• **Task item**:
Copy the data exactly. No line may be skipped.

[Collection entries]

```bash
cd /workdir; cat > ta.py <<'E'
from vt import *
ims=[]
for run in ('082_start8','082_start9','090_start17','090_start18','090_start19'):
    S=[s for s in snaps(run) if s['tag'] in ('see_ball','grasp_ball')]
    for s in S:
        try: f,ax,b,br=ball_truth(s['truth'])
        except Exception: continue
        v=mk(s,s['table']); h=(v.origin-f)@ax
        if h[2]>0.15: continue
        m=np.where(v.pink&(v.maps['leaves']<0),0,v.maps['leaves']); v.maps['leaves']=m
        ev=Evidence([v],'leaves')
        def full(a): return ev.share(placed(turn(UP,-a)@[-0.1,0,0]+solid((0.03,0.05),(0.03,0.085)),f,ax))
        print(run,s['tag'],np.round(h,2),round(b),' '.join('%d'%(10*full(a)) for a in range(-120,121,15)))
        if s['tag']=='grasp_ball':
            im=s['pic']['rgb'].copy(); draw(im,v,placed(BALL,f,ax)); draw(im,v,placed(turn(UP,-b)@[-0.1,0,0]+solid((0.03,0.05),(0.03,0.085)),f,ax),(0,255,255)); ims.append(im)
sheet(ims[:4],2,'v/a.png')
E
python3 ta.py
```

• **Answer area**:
```bash
cd /workdir; cat > ta.py <<'E'
from vt import *
ims=[]
for run in ('082_start8','082_start9','090_start17','090_start18','090_start19'):
    S=[s for s in snaps(run) if s['tag'] in ('see_ball','grasp_ball')]
    for s in S:
        try: f,ax,b,br=ball_truth(s['truth'])
        except Exception: continue
        v=mk(s,s['table']); h=(v.origin-f)@ax
        if h[2]>0.15: continue
        m=np.where(v.pink&(v.maps['leaves']<0),0,v.maps['leaves']); v.maps['leaves']=m
        ev=Evidence([v],'leaves')
        def full(a): return ev.share(placed(turn(UP,-a)@[-0.1,0,0]+solid((0.03,0.05),(0.03,0.085)),f,ax))
        print(run,s['tag'],np.round(h,2),round(b),' '.join('%d'%(10*full(a)) for a in range(-120,121,15)))
        if s['tag']=='grasp_ball':
            im=s['pic']['rgb'].copy(); draw(im,v,placed(BALL,f,ax)); draw(im,v,placed(turn(UP,-b)@[-0.1,0,0]+solid((0.03,0.05),(0.03,0.085)),f,ax),(0,255,255)); ims.append(im)
sheet(ims[:4],2,'v/a.png')
E
python3 ta.py
```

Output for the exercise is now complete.